Nie zapomnij o taksówce!
Jedyne co musiałam zrobić w najbliższym czasie i co powtarzałam w głowie jak mantrę, to zamówienie taksówki Dorocie.
Wciąż jednak coś stało na przeszkodzie. Wreszcie koło ósmej wieczorem kuzynka powiedziała, że już to uczyniła, ale ja wolałam się upewnić. Zadzwoniłam do koleżanki.
Słabo było ją słychać.
Pewnie jakieś problemy z zasięgiem, ale udało mi się dowiedzieć, że już wszystko załatwione.
Złowieszcza sowa
Było już dobrze po południu, a ja miałam jechać do szkoły po długiej przerwie.
Pakowałam się niespiesznie, z rozwagą. Chodziłam po pokoju słuchając radia i czułam się jakoś dziwnie.
Nagle do moich skołatanych myśli wtargnęła mama wchodząc do pokoju i każąc mi coś przymierzać. Z początku były to zwykłe, lekkie ciuchy na lato.
Bardzo mi się spodobała jedna bluzka, ale potem mama zaproponowała mi przymierzenie pewnej brzydkiej, zimowej kurtki i wtedy się zdenerwowałam. Krzyknęłam do mamy coś obraźliwego i ze złością ściągnęłam kurtkę.

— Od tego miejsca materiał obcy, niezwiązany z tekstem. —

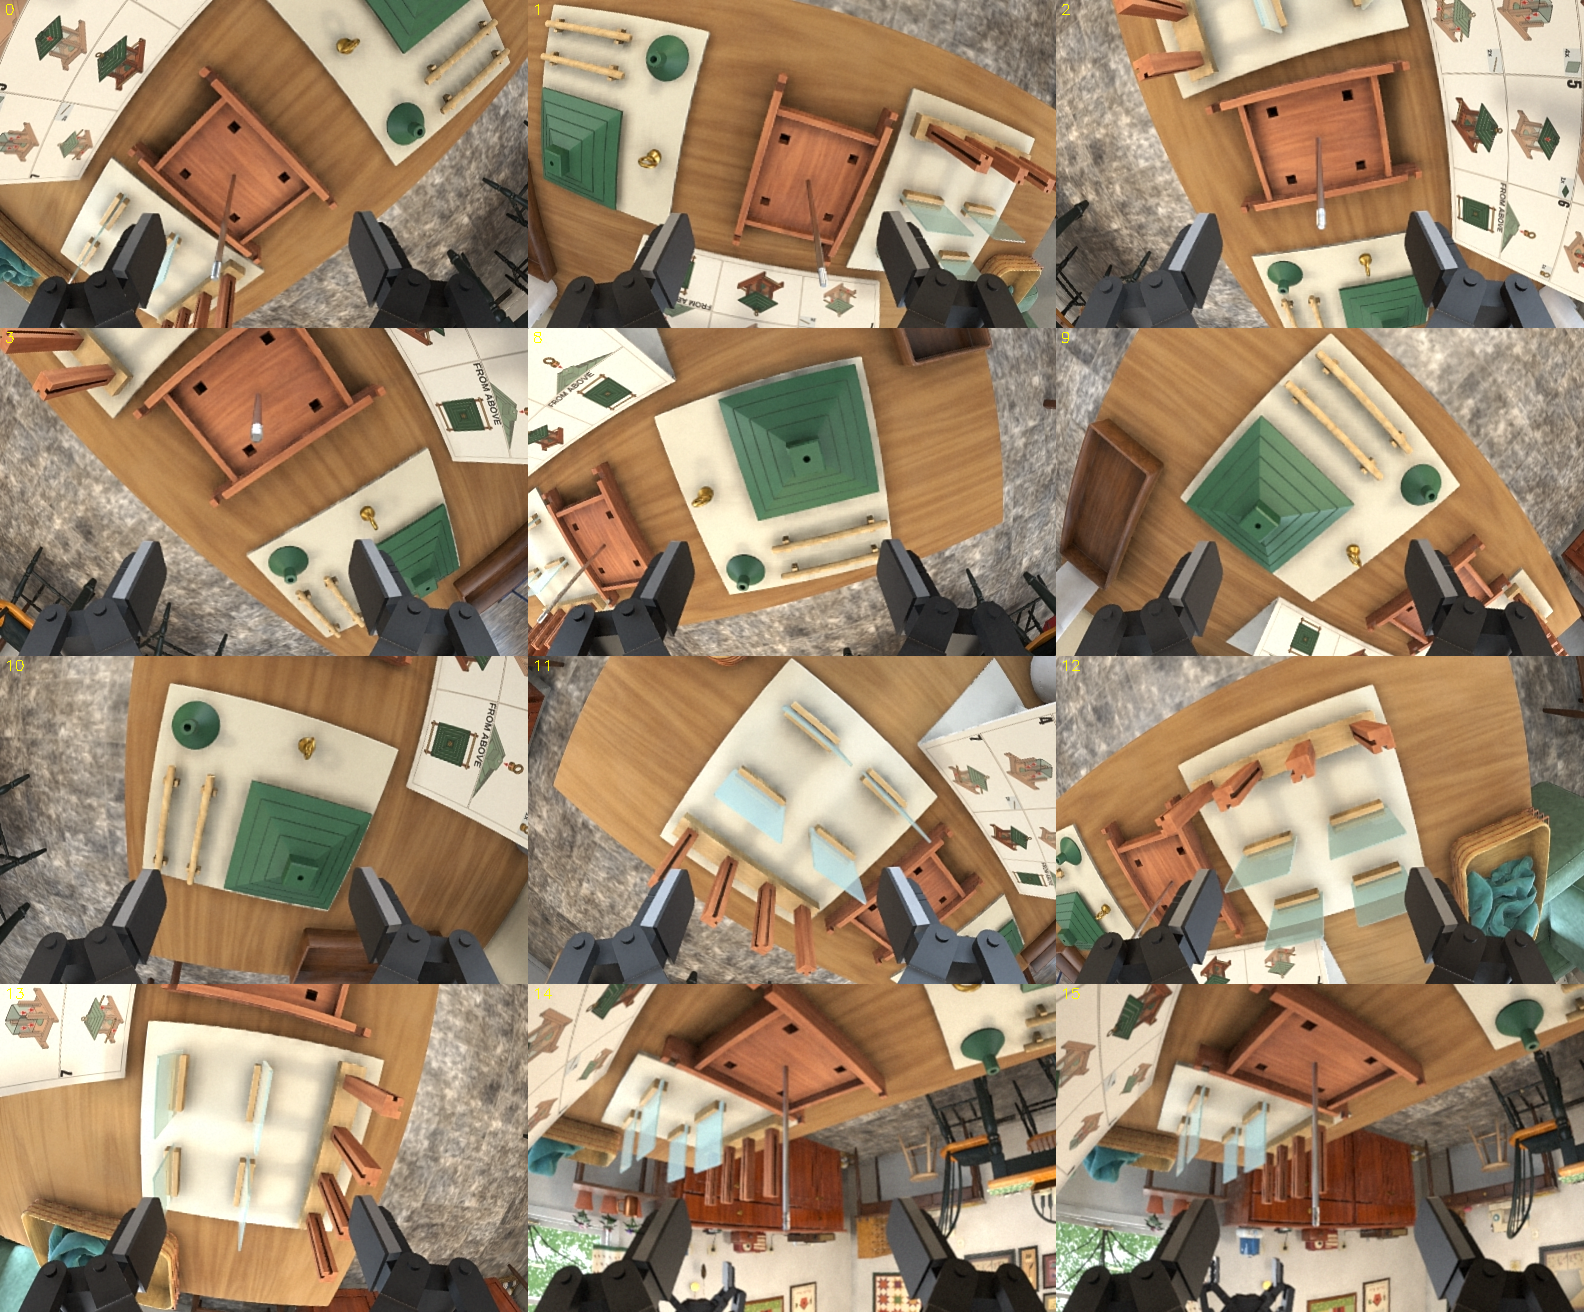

Zrobiło mi się głupio, ale już słowa zostały wypowiedziane. Mama zabrała rzeczy i wyszła.
Teraz grało radio zet, a przecież ja nic nie przełączałam.
Zapowiedzieli jakąś nową piosenkę, ale brzmiała ona jak jedna ze starszych piosenek Anity Lipnickiej. W następnej godzinie miał pojawić się Marcin Wojciechowski i żałowałam, że nie będzie mógł puścić tej piosenki. Zaczęłam się znów pakować.
Nagle na mej półce zauważyłam płytę. Nie wiedziałam co to może być, więc spakowałam ją do plecaka. W szkole zobaczę, jak mi będzie smutno.
Spacerowałam z płytą po pokoju, gdy nagle zauważyłam, że na podłodze leży jakieś ziarno.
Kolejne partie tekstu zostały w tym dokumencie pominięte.